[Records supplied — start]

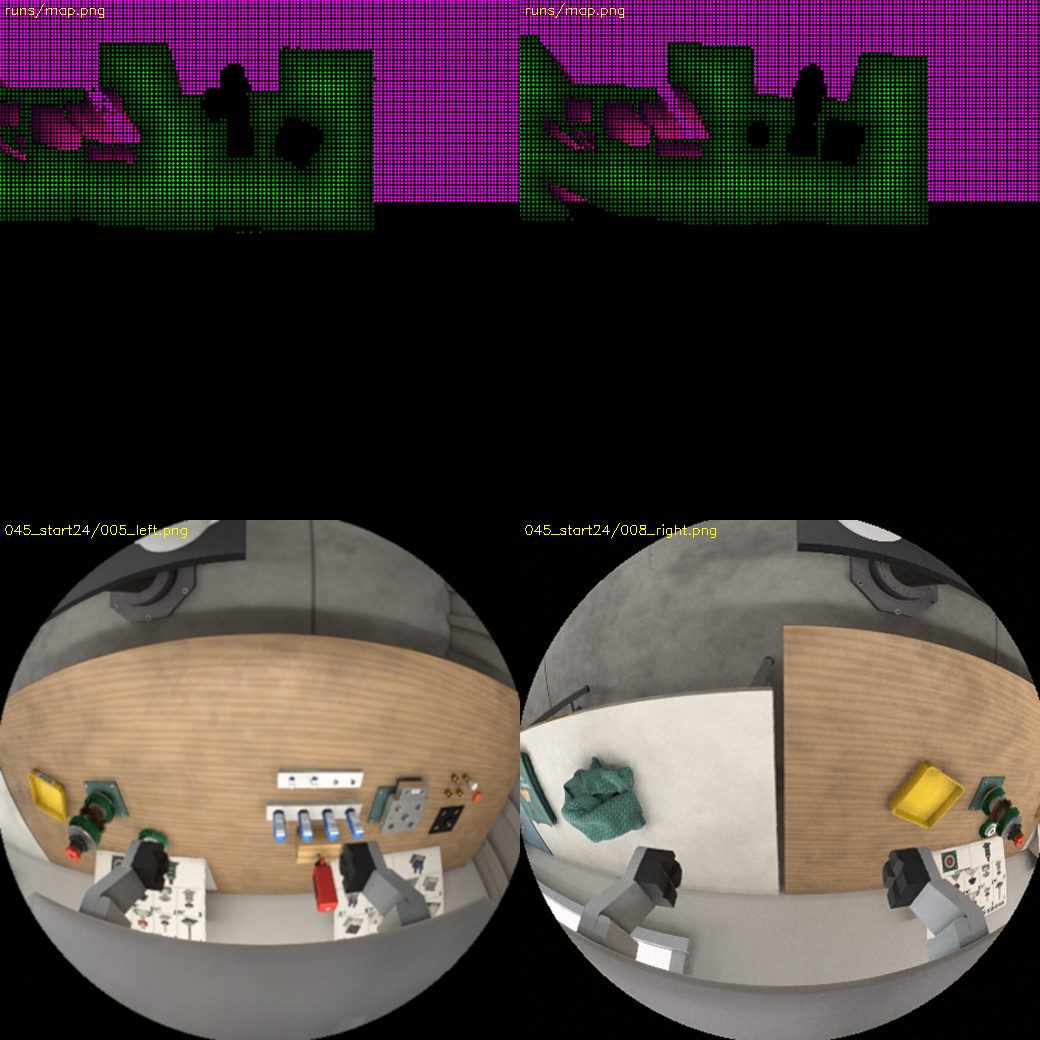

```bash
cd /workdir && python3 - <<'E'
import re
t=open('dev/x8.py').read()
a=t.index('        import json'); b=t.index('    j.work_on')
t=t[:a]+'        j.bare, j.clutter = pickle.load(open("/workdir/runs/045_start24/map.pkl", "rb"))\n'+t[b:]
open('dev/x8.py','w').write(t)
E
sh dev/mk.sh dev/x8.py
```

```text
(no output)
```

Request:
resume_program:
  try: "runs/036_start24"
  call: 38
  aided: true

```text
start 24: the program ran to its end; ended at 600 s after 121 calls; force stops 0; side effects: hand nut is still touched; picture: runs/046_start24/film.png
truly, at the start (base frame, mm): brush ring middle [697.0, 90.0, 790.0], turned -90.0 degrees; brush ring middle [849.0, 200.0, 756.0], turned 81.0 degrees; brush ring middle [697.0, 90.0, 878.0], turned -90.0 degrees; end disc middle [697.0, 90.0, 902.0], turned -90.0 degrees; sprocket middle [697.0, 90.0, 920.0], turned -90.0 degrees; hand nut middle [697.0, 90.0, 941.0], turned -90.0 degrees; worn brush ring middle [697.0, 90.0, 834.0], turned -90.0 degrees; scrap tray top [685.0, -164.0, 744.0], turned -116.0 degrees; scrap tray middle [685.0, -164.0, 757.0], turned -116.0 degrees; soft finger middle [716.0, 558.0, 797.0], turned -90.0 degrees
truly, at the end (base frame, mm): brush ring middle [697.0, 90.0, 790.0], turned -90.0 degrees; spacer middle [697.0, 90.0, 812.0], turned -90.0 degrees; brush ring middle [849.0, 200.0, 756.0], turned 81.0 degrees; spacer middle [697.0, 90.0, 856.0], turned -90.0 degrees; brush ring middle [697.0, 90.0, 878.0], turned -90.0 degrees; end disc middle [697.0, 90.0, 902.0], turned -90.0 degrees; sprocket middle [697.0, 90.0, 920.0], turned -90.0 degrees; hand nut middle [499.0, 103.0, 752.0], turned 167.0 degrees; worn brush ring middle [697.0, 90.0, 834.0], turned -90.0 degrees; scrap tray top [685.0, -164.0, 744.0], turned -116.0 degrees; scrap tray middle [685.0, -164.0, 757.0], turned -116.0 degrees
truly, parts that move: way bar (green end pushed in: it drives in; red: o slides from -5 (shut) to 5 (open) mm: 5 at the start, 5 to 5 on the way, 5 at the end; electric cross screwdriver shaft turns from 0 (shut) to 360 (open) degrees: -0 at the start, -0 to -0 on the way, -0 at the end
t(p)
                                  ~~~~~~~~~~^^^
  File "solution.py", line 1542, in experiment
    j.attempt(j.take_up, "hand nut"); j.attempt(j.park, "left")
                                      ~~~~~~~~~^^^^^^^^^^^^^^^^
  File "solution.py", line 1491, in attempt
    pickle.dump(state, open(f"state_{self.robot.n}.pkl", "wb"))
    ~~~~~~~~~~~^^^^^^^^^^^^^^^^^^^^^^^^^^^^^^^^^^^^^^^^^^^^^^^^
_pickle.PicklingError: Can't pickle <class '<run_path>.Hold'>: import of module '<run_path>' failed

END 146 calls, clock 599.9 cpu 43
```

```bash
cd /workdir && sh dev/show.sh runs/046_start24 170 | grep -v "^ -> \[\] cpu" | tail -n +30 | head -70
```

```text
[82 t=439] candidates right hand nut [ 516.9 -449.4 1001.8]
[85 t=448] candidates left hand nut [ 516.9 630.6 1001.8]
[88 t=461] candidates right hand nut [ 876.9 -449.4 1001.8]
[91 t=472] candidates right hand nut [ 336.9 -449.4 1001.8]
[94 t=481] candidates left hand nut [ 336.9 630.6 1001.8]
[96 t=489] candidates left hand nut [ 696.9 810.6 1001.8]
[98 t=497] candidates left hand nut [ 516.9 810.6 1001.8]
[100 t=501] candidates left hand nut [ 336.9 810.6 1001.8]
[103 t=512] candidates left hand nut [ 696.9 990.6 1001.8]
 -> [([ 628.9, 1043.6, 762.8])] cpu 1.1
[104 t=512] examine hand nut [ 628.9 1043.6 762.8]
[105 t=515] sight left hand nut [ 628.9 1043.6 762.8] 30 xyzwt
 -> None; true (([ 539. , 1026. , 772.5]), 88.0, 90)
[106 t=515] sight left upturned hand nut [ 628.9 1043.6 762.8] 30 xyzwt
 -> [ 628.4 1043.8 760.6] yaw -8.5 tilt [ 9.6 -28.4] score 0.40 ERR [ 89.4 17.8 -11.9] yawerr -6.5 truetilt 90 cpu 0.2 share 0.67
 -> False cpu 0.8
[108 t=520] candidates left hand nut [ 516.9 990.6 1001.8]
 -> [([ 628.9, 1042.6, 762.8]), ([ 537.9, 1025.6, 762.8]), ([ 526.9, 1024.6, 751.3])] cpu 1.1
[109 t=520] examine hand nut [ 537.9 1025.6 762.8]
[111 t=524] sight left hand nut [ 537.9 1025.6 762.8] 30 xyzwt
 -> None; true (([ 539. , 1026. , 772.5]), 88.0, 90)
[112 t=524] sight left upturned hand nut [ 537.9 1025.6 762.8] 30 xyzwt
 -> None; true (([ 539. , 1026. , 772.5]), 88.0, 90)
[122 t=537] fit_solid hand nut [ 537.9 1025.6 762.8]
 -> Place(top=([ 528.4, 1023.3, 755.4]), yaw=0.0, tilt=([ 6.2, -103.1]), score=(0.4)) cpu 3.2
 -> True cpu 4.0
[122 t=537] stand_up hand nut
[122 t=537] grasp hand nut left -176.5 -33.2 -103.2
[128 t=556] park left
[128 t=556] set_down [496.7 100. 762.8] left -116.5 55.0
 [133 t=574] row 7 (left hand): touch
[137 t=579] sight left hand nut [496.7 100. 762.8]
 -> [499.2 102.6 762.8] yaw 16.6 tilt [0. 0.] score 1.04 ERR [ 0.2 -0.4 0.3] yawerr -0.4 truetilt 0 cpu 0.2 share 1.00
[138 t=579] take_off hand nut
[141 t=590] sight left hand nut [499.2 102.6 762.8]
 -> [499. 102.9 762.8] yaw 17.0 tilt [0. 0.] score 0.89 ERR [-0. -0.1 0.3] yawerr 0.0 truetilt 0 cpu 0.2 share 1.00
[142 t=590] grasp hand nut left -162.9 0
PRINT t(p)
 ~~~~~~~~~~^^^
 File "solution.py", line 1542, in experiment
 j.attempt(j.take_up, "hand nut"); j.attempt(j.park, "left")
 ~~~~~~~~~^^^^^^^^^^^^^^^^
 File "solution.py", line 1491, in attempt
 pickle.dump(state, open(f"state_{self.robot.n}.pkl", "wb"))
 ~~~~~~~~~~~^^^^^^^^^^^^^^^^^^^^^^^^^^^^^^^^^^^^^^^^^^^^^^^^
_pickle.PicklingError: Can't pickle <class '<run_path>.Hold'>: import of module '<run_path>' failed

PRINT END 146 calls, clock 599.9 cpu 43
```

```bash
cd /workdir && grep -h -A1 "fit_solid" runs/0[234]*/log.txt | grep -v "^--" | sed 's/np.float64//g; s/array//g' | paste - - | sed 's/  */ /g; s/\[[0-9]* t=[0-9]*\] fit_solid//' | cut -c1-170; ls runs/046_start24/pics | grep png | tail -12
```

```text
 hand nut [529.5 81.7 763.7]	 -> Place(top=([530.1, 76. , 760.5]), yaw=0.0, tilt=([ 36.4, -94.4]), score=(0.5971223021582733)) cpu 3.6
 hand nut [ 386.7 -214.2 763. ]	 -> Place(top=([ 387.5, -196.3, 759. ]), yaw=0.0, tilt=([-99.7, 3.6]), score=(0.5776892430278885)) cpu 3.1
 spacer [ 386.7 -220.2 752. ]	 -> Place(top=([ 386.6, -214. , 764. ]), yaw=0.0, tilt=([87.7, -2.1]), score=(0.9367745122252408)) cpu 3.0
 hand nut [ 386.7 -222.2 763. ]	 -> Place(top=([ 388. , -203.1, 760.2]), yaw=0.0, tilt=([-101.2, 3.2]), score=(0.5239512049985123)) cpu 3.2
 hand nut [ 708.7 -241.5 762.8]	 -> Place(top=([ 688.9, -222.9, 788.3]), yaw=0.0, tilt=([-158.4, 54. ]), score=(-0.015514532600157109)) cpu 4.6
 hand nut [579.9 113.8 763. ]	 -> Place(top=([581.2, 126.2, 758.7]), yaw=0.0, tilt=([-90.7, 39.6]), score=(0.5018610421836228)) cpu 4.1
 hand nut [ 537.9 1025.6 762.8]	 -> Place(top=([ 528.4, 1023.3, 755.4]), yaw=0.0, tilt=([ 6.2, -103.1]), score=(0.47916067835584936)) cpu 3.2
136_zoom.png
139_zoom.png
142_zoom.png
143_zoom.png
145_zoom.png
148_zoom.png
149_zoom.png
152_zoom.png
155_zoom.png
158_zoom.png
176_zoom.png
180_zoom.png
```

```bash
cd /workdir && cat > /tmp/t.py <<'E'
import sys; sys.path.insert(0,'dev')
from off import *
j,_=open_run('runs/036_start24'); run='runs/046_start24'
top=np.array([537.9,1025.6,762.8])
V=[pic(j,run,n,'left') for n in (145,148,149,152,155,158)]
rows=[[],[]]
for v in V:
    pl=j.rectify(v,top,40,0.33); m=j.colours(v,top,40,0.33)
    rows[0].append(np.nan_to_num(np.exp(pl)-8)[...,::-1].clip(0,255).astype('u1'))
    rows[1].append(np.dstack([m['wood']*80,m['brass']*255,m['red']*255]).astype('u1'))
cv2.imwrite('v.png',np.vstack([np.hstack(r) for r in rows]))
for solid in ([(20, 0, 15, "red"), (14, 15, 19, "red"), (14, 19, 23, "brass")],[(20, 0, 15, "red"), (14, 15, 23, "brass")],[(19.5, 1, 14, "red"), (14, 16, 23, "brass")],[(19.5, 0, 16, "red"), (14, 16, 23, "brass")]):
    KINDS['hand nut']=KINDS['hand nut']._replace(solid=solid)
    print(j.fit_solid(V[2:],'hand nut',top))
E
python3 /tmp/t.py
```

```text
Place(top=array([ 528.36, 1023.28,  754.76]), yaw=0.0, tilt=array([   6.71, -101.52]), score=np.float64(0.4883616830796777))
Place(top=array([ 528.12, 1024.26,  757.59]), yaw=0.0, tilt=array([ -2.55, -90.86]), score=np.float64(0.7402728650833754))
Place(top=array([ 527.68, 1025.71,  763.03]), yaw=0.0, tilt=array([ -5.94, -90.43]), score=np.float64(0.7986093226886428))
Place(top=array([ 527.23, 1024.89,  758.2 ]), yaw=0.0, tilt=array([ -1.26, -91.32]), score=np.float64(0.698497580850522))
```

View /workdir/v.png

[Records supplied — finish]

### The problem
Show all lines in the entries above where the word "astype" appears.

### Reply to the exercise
    rows[0].append(np.nan_to_num(np.exp(pl)-8)[...,::-1].clip(0,255).astype('u1'))
    rows[1].append(np.dstack([m['wood']*80,m['brass']*255,m['red']*255]).astype('u1'))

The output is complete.